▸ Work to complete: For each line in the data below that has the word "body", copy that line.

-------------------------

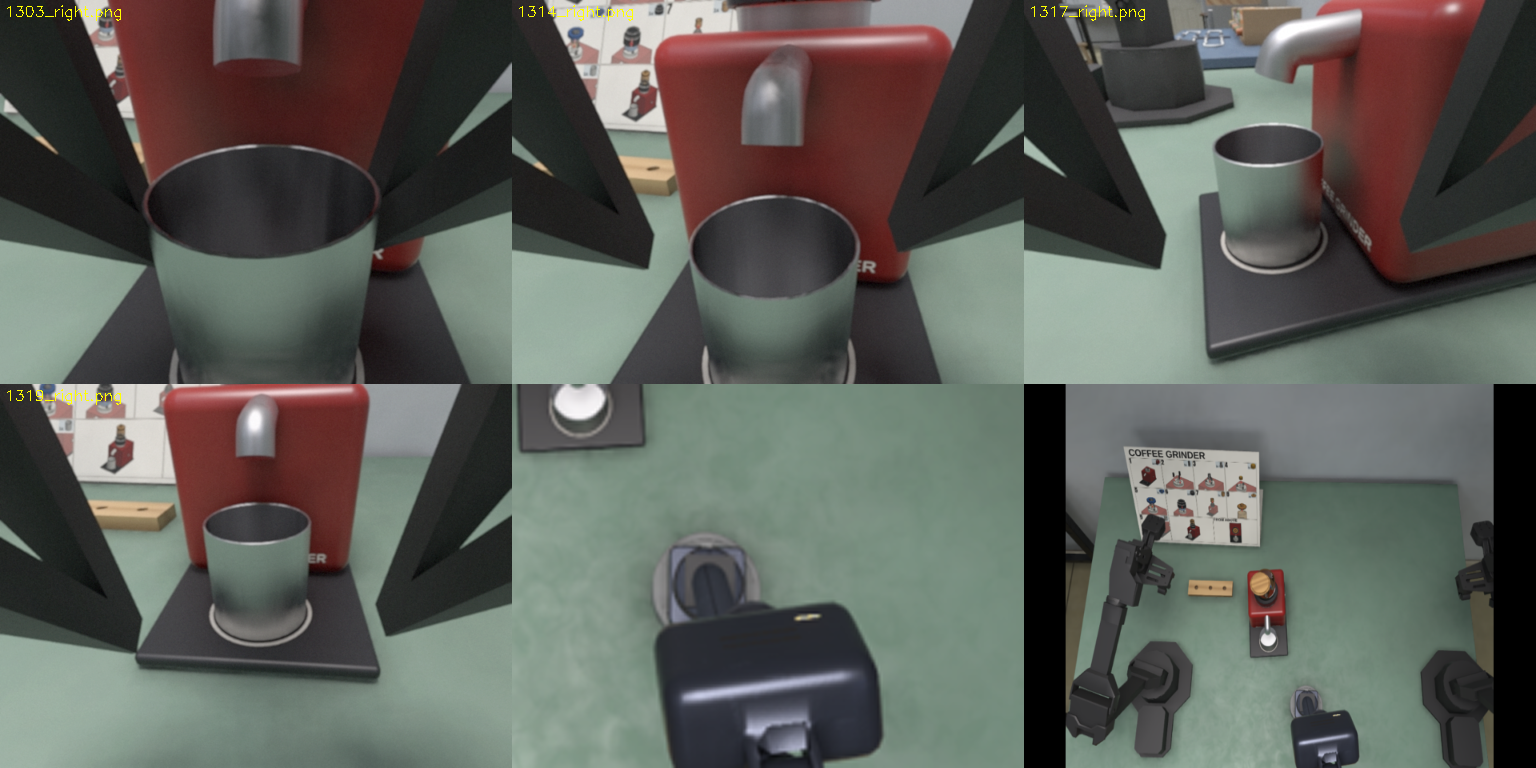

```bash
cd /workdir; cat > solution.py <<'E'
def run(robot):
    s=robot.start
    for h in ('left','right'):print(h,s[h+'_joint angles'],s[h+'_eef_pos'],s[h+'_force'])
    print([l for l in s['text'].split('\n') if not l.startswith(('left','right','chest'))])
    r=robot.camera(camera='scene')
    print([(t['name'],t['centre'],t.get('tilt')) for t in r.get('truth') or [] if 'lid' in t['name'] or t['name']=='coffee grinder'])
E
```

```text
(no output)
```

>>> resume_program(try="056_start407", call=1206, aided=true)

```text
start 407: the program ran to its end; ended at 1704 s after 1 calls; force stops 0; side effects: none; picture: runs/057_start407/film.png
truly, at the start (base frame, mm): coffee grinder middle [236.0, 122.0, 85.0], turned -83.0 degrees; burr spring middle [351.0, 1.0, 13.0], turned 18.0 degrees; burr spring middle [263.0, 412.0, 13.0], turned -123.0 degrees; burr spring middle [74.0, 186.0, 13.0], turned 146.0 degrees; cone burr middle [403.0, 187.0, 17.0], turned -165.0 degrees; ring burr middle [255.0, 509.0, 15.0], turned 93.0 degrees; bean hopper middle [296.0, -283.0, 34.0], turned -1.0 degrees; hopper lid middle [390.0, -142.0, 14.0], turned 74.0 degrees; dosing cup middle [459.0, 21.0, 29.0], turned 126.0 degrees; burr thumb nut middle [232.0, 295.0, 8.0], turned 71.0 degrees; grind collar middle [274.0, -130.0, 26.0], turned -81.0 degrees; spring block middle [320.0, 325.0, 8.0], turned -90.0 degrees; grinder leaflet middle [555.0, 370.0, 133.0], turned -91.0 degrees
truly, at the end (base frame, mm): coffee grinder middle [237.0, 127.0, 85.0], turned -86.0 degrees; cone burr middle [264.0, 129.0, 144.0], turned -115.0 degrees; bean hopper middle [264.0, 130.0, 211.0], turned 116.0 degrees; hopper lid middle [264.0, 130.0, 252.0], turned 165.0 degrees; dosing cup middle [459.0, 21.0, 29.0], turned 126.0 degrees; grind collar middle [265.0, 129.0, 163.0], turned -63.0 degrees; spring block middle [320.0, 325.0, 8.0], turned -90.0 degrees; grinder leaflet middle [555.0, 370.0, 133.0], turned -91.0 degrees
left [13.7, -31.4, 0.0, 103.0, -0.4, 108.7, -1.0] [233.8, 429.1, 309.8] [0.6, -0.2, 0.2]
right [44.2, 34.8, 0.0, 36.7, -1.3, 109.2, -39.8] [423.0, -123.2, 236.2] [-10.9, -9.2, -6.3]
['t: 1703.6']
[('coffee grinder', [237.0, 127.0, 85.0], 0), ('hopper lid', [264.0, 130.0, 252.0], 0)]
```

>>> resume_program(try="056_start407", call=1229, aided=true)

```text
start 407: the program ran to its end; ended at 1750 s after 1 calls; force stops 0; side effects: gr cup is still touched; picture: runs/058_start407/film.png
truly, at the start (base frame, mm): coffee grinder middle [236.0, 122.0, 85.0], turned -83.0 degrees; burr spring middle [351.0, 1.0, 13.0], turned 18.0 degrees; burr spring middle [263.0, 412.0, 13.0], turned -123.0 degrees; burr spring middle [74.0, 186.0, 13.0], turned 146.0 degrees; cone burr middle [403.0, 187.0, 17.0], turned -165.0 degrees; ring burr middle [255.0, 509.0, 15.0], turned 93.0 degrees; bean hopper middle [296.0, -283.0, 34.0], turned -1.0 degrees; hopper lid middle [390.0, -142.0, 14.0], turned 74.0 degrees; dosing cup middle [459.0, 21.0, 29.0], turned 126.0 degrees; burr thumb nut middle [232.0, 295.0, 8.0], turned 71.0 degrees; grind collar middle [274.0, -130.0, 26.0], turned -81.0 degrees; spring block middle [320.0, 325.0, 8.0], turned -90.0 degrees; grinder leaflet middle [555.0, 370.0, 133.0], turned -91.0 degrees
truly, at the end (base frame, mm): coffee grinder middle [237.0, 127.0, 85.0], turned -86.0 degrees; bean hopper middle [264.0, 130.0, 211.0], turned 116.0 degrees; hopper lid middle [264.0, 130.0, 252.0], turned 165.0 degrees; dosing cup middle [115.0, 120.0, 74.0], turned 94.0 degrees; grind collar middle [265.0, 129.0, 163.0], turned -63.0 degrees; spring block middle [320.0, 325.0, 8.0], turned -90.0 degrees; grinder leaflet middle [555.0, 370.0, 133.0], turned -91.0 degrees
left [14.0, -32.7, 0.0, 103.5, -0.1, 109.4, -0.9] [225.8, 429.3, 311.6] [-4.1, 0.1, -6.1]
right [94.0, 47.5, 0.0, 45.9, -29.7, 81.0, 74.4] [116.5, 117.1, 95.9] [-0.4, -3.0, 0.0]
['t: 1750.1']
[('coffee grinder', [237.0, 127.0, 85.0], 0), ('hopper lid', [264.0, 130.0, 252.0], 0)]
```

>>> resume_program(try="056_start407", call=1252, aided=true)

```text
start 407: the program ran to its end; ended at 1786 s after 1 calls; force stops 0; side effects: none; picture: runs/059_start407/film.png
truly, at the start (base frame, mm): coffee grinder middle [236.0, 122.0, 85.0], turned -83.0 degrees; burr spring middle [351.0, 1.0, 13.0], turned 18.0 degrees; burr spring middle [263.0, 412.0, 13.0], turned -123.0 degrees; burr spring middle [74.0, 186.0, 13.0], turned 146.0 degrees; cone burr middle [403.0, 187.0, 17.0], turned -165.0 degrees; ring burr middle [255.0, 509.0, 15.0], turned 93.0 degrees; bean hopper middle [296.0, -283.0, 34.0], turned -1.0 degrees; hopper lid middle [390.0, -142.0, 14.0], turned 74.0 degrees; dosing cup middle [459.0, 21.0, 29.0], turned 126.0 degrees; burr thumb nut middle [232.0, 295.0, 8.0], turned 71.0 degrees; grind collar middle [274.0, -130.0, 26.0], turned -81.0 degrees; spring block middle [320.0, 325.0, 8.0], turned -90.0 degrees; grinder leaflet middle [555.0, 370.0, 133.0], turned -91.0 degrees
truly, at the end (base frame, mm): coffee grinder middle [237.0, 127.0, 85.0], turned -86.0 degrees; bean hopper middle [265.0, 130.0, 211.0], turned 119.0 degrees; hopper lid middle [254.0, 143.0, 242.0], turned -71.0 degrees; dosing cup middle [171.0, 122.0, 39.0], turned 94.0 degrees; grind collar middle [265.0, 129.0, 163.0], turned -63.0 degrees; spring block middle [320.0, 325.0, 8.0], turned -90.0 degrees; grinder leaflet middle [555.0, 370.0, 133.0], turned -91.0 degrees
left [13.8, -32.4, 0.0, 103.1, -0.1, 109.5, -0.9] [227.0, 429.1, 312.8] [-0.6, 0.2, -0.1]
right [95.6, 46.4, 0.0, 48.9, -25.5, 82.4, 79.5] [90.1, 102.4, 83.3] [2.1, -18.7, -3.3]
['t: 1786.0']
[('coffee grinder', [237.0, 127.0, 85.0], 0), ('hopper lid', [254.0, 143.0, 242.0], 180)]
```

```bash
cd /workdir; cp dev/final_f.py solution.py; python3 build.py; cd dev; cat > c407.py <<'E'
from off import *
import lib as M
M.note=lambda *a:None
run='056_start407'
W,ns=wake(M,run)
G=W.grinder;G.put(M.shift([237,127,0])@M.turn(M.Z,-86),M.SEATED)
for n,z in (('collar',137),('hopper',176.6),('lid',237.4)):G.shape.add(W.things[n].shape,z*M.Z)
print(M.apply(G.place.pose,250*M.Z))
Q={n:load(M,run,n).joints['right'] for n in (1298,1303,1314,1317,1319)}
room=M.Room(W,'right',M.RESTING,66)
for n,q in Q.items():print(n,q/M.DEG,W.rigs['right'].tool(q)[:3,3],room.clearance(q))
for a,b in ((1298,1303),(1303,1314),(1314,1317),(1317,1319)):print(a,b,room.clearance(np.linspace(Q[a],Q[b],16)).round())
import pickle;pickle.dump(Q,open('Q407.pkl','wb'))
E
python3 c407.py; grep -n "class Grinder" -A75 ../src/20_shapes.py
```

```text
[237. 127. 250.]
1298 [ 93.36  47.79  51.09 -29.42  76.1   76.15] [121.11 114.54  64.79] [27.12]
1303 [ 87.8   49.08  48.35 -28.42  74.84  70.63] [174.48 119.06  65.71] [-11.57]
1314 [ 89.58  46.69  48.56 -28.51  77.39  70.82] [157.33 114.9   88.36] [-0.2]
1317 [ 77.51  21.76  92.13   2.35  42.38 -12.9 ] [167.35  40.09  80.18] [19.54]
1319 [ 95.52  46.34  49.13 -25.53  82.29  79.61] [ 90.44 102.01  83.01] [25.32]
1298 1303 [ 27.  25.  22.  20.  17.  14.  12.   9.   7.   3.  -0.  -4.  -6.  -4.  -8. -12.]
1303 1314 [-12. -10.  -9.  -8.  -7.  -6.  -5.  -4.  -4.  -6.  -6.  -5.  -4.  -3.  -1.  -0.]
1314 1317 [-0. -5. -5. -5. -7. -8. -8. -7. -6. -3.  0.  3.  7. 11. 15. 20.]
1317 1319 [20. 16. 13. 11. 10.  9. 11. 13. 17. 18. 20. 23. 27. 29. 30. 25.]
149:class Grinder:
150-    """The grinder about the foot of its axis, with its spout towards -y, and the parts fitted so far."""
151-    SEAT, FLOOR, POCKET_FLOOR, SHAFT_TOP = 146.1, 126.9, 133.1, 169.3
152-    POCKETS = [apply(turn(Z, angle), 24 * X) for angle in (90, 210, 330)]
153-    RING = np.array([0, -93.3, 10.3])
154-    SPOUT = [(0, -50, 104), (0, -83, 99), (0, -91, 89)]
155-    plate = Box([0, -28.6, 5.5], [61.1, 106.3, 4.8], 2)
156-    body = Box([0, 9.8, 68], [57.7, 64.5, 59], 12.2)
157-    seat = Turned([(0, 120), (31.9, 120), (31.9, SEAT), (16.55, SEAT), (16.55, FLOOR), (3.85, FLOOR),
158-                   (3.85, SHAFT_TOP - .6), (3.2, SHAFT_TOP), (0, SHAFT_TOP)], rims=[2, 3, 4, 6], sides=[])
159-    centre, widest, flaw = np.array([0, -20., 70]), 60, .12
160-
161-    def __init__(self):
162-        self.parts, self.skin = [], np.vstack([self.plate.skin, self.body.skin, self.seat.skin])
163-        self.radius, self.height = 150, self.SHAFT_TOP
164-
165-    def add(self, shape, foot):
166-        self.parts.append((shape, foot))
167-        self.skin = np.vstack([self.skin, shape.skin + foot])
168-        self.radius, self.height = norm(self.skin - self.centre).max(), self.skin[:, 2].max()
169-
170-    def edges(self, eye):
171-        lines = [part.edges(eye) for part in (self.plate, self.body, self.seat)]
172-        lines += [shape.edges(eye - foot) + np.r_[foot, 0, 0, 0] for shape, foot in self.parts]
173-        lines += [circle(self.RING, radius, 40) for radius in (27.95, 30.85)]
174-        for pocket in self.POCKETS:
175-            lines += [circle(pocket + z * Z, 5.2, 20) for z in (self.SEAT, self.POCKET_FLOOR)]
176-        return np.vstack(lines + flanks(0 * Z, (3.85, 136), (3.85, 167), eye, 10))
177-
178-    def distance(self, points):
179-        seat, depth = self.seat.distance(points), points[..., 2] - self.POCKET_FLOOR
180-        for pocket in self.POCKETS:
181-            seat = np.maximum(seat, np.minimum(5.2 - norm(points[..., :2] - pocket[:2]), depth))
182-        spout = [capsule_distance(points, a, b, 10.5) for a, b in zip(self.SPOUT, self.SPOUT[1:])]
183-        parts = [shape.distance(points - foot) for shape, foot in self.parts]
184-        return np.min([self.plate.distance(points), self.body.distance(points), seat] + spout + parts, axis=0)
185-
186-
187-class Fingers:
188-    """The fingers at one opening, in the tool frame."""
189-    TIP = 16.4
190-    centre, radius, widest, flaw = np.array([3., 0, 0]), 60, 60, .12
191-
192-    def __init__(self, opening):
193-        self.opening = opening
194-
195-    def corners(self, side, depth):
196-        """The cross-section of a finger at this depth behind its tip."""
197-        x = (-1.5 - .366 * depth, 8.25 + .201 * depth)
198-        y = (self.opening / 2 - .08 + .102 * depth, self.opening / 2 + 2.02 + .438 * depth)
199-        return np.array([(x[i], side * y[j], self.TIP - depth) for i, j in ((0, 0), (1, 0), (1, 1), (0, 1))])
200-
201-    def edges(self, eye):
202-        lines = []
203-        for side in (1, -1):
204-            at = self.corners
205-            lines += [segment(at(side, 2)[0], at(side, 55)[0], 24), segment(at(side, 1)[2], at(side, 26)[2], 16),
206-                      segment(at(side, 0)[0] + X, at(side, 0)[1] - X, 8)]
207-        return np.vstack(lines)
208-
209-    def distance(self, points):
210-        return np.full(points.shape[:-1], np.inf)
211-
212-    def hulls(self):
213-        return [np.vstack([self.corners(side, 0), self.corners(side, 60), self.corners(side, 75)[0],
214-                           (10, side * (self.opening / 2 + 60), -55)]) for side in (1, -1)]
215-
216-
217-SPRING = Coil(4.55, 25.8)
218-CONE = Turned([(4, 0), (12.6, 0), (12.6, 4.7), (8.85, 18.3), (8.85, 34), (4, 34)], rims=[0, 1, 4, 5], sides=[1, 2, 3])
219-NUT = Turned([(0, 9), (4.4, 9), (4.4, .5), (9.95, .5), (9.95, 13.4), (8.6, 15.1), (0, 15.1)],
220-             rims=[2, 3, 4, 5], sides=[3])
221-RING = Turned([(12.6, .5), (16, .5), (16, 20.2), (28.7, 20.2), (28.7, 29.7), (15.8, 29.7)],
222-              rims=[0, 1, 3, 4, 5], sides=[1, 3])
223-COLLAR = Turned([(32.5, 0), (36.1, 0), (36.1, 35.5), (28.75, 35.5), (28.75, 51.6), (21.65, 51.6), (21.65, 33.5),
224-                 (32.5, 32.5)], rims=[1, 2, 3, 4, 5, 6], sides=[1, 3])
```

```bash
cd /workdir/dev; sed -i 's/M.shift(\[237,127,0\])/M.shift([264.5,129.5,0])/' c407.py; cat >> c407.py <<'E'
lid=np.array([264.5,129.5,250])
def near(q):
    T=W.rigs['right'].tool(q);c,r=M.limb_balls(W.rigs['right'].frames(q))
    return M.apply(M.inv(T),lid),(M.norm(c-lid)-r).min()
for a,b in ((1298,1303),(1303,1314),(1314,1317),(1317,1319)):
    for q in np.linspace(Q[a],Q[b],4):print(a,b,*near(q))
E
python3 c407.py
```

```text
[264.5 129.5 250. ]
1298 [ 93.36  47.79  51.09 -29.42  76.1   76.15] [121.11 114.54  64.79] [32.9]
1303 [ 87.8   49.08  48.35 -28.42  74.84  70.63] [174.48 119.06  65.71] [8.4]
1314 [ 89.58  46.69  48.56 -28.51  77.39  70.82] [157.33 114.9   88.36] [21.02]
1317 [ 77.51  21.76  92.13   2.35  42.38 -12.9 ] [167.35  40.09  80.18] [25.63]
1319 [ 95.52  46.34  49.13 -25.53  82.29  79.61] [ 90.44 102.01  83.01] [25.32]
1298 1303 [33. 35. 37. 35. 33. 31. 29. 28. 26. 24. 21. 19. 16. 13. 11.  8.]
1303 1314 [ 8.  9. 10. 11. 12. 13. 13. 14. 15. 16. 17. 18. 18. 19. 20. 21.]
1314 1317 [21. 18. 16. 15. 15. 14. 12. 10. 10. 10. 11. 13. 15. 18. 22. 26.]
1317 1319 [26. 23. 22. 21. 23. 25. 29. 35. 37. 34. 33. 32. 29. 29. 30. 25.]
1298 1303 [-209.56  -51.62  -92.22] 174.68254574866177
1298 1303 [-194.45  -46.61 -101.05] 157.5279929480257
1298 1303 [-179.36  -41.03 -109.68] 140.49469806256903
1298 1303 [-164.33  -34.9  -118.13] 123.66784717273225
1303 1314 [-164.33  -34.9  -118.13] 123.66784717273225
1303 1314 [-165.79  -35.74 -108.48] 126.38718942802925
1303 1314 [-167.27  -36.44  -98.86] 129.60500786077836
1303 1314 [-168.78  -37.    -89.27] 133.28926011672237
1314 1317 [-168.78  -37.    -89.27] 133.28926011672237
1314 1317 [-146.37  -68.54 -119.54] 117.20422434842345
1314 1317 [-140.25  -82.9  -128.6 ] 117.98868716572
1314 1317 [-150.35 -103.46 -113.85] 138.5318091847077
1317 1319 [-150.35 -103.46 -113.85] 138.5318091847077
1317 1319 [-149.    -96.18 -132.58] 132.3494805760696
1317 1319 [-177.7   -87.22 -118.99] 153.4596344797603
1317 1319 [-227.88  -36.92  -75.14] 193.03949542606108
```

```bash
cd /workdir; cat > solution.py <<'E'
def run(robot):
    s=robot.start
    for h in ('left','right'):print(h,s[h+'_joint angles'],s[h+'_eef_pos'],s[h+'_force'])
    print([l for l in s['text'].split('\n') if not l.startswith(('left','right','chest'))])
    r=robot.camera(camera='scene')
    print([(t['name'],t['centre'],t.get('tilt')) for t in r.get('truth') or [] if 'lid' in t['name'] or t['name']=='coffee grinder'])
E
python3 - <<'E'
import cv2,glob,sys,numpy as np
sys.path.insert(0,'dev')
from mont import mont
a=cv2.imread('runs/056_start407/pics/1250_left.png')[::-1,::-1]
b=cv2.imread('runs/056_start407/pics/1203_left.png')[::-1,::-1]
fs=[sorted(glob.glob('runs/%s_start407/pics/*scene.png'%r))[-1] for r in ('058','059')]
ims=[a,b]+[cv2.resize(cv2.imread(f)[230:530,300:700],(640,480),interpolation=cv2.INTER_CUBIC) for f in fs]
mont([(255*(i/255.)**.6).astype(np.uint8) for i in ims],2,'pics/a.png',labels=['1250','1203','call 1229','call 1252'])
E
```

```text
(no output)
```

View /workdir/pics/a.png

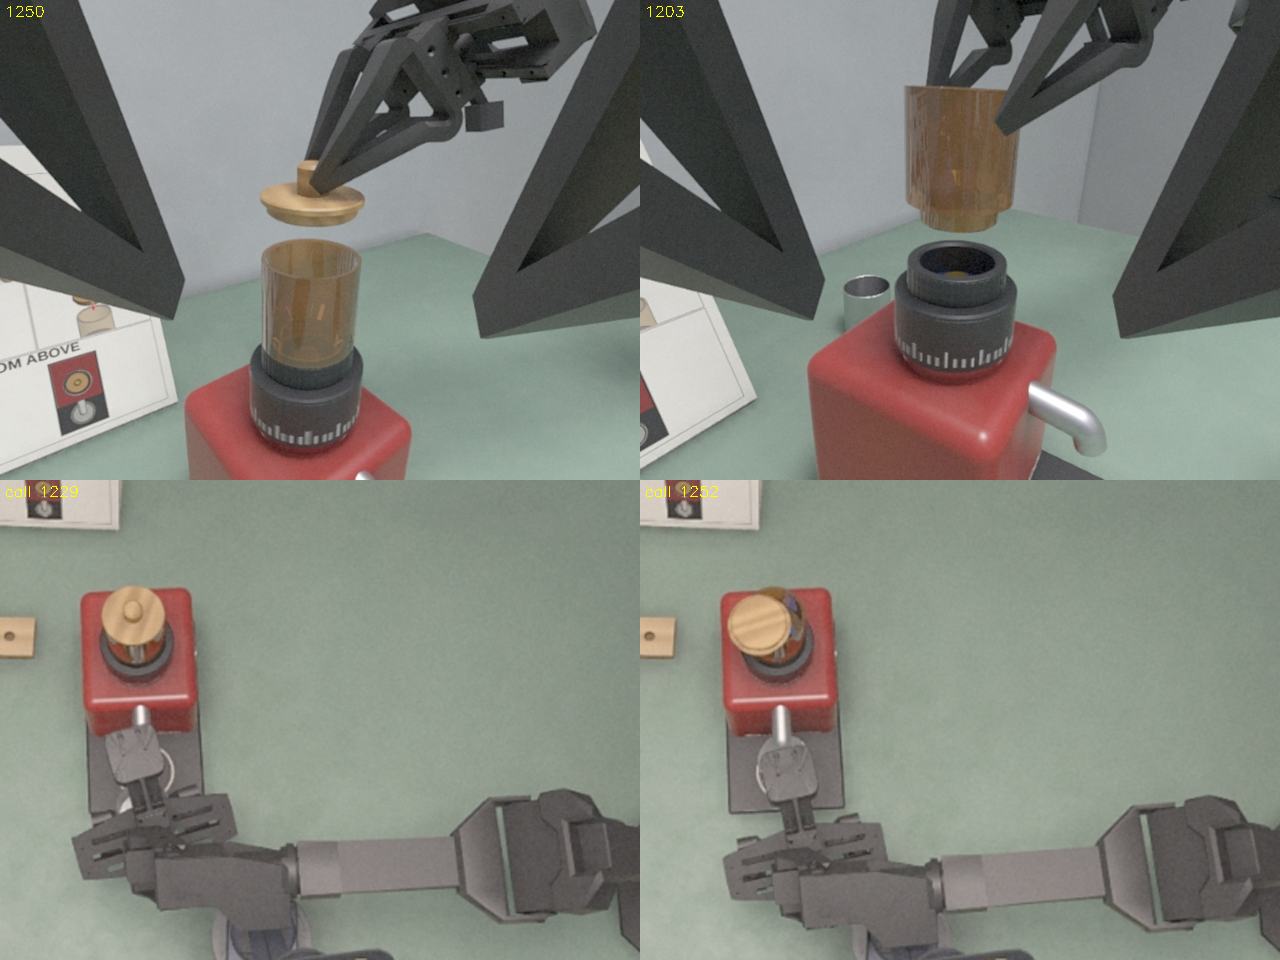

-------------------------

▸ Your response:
156-    body = Box([0, 9.8, 68], [57.7, 64.5, 59], 12.2)
162-        self.parts, self.skin = [], np.vstack([self.plate.skin, self.body.skin, self.seat.skin])
171-        lines = [part.edges(eye) for part in (self.plate, self.body, self.seat)]
184-        return np.min([self.plate.distance(points), self.body.distance(points), seat] + spout + parts, axis=0)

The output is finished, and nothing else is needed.